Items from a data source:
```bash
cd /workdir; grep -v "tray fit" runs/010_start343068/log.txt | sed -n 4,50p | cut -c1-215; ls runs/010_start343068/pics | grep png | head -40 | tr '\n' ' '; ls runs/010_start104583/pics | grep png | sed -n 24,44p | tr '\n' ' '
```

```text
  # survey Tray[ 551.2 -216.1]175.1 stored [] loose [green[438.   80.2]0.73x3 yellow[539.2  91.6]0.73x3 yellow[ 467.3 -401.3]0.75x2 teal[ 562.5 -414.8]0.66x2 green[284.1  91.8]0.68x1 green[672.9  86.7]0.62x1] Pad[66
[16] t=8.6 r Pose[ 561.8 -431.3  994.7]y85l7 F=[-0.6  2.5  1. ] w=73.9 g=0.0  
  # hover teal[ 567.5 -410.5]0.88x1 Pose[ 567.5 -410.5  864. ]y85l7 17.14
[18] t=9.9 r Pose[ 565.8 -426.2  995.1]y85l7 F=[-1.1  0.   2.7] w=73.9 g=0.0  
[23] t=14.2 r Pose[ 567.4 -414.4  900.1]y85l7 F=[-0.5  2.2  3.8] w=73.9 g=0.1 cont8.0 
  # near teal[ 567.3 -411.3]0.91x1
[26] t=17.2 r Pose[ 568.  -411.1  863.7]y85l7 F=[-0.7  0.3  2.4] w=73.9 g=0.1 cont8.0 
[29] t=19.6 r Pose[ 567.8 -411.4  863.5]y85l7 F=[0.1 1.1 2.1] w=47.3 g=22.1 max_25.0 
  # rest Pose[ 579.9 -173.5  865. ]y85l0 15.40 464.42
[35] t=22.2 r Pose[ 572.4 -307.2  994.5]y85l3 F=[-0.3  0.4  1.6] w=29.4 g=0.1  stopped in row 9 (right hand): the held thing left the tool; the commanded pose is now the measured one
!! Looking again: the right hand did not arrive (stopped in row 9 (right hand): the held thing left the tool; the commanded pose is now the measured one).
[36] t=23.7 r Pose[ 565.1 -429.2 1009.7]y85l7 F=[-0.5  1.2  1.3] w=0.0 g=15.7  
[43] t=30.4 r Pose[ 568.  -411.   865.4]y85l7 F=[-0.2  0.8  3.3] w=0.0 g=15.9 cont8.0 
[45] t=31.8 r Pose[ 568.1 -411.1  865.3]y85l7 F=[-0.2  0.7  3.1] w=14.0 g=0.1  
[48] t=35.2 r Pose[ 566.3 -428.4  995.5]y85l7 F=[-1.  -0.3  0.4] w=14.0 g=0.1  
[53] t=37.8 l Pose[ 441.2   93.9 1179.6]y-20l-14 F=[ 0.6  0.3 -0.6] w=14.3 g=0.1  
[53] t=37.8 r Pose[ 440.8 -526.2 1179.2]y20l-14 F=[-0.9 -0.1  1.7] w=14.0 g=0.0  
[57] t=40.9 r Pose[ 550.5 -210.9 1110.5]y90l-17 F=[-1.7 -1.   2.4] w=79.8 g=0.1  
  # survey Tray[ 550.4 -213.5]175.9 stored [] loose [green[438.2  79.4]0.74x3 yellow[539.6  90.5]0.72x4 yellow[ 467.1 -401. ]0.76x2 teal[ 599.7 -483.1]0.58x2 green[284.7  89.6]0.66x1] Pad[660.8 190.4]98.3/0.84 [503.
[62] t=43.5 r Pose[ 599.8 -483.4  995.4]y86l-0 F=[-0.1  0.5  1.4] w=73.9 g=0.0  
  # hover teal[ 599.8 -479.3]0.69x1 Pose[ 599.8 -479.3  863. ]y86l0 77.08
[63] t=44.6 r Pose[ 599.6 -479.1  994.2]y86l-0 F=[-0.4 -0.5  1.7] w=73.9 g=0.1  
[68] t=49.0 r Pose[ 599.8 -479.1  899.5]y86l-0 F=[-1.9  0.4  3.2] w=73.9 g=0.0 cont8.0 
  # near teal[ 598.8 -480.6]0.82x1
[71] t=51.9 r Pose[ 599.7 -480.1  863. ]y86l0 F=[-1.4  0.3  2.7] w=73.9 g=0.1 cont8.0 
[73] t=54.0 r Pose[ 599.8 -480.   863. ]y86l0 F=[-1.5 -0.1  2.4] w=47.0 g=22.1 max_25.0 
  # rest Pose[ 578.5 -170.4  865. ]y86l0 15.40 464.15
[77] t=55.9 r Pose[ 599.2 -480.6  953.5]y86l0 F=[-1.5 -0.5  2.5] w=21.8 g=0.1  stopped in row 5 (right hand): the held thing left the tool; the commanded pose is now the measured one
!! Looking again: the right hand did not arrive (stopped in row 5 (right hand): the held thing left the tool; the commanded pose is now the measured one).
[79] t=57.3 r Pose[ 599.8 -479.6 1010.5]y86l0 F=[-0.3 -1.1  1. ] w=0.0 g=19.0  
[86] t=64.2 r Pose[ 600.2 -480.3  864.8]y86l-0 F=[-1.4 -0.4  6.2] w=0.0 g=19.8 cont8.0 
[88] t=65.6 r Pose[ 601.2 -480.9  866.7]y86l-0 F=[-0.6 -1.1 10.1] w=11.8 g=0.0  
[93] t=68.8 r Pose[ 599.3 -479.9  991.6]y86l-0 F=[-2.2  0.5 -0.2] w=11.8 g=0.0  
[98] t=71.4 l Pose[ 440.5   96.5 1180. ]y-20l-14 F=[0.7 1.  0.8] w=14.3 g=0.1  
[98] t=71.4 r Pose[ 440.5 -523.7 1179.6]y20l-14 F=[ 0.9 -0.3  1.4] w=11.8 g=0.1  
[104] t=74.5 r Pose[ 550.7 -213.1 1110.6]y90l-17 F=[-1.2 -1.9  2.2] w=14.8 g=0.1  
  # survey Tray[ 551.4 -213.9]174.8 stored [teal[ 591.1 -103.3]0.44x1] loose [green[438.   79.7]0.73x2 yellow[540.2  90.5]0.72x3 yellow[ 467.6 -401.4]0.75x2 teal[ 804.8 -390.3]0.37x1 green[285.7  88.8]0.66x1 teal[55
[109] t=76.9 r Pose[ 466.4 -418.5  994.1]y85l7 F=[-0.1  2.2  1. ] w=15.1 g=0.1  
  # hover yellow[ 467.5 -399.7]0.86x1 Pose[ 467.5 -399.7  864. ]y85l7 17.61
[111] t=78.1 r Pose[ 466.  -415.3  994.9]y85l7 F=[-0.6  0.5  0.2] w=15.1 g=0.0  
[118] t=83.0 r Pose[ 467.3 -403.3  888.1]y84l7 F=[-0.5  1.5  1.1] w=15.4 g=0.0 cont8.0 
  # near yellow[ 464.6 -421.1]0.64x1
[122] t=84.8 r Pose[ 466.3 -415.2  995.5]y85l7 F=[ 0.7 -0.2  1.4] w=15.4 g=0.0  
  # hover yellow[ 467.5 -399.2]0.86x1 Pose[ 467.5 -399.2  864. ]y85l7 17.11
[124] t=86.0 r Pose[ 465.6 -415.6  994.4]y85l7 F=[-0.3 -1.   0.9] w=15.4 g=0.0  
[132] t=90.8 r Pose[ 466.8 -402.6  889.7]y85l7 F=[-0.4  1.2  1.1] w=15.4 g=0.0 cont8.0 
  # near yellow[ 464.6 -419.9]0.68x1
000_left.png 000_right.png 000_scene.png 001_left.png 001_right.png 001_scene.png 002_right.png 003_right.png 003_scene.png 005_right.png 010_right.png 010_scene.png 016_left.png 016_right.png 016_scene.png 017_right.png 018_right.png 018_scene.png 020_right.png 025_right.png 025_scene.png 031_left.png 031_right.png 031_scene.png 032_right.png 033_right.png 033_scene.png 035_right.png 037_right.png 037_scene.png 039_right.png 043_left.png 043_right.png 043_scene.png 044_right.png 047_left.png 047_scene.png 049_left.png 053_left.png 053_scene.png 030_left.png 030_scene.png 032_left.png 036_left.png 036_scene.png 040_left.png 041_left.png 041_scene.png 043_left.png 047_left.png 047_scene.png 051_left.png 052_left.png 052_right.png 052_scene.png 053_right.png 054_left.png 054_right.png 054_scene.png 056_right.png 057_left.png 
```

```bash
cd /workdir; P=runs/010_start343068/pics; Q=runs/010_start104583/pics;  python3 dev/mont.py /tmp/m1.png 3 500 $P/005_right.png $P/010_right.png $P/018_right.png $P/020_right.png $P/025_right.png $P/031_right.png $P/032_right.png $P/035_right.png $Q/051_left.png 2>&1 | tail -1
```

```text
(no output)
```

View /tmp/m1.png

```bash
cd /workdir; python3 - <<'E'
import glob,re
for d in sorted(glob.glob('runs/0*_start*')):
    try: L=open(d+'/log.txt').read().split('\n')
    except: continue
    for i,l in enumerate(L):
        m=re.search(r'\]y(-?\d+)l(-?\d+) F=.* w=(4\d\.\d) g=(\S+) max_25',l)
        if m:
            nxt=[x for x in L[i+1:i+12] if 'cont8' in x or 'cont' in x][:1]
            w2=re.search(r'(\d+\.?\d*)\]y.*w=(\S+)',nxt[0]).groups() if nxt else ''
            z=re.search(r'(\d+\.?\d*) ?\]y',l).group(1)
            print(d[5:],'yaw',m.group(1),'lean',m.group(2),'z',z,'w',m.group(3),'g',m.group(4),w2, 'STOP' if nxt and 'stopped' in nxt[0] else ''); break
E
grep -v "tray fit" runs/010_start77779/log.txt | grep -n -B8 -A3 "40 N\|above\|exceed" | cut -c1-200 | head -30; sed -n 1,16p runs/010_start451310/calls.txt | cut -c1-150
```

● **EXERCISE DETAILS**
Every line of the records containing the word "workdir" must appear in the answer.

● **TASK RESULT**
cd /workdir; grep -v "tray fit" runs/010_start343068/log.txt | sed -n 4,50p | cut -c1-215; ls runs/010_start343068/pics | grep png | head -40 | tr '\n' ' '; ls runs/010_start104583/pics | grep png | sed -n 24,44p | tr '\n' ' '
cd /workdir; P=runs/010_start343068/pics; Q=runs/010_start104583/pics;  python3 dev/mont.py /tmp/m1.png 3 500 $P/005_right.png $P/010_right.png $P/018_right.png $P/020_right.png $P/025_right.png $P/031_right.png $P/032_right.png $P/035_right.png $Q/051_left.png 2>&1 | tail -1
cd /workdir; python3 - <<'E'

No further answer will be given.